Она спустилась в сад, прошла по дорожке до просторной клетки и убедилась, что закрыла задвижку. В темноте казалось, что внутри вольера кто-то движется от стены к стене, но Ксения знала, что это кусты качаются позади клетки от ветра.

Дом стоял на холме, и сверху Ксения видела россыпь огоньков: самые яркие – в центре, а на окраине Тихогорска они тускнели, прятались в зарослях садов, где город уже становился не городом, а городком. Она постояла, ежась под порывами ветра – здесь, наверху, он всегда задувал свирепее, хотя холм был не высокий, так, небольшая возвышенность. Ветер прогонял глупые мысли, и Ксения постаралась представить как можно четче, что он развеивает темное облако ее усталости, накопившейся за время работы в больнице, уносит противный привкус обреченности и бессмысленности, представлявшийся ей похожим на вкус вареной луковицы.

Из дома ее окликнул отец, и она вздрогнула.

«Я становлюсь слишком нервной. Дергаюсь непонятно от чего весь вечер».

Среди облаков, стремительно мчавшихся по ночному небу, проглянула луна, которая сегодня была совсем не похожа на кошачий глаз, скорее – на желтый бутон цветка кубышки, который они в детстве ошибочно звали кувшинкой: с темными прожилками, бегущими от основания бутона к верхушкам крепко сложенных толстых лепестков.

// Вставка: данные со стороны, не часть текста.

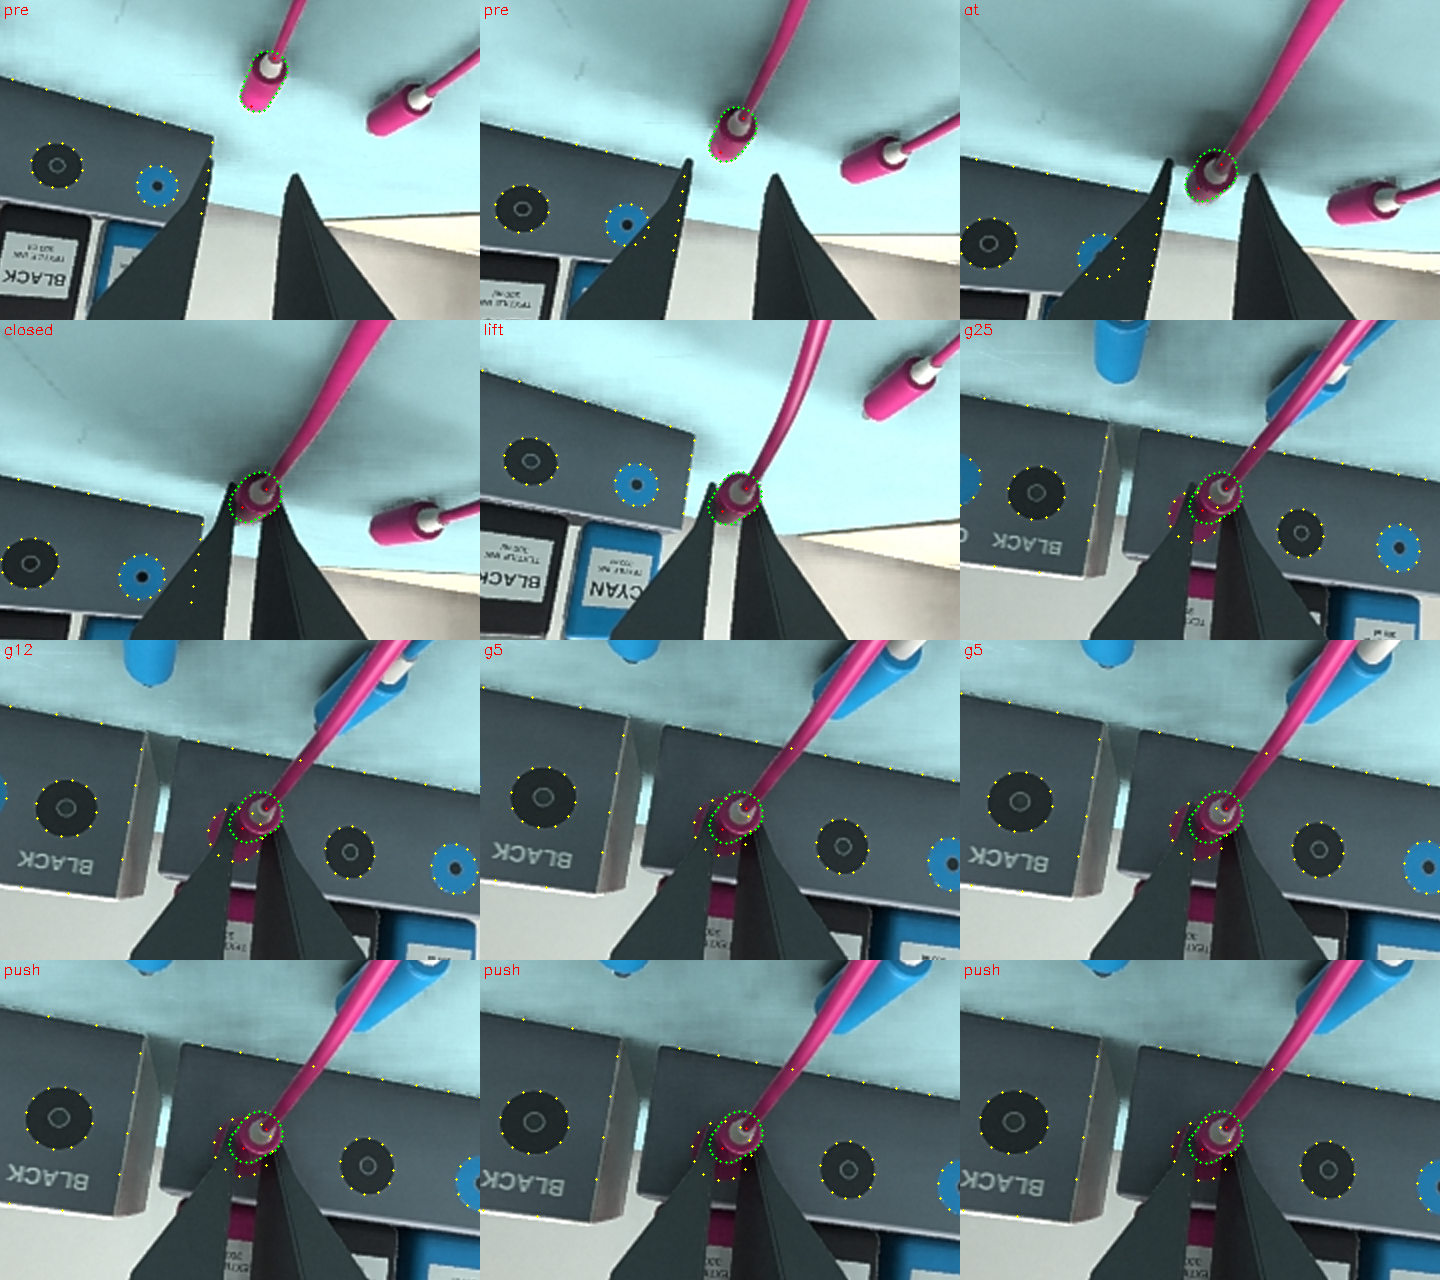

Ксении показалось, что за кустами на склоне скользнула какая-то тень, но она убедила себя, что это лишь игра ее воображения.

Все же, возвращаясь домой, она дважды обернулась, чтобы удостовериться, что все спокойно и тихо. Чувство тревоги так и не отпустило ее, и на крыльце она негромко позвала, непонятно почему испугавшись звука собственного голоса:

– Эй, есть здесь кто-нибудь?

В доме негромко мяукнул кот, а следом отец удивленно спросил:

– Что там, Ксеня?

– Ничего, – поколебавшись, ответила она. – Показалось, наверное.

Ксения плотно закрыла за собой дверь. Спустя минуту из кустов на склоне холма поднялся человек и застыл, внимательно изучая дом, в котором скрылась девушка.

Макар допоздна читал книгу, пока наконец не почувствовал, что засыпает. Он выключил ночник, уронил голову на подушку и почти сразу услышал звук, донесшийся непонятно откуда. Сев на кровати, Илюшин прислушался, но вокруг было тихо.

Он все-таки встал, подошел к окну, осторожно отодвинул штору, быстро оглядел улицу. Никого. Сытая луна висела низко над темными домами, и по отсутствию отблесков Макар видел, что и в гостинице Эльвиры Леоновны никто не полуночничает. Он бросил взгляд на часы – стрелки показывали начало второго.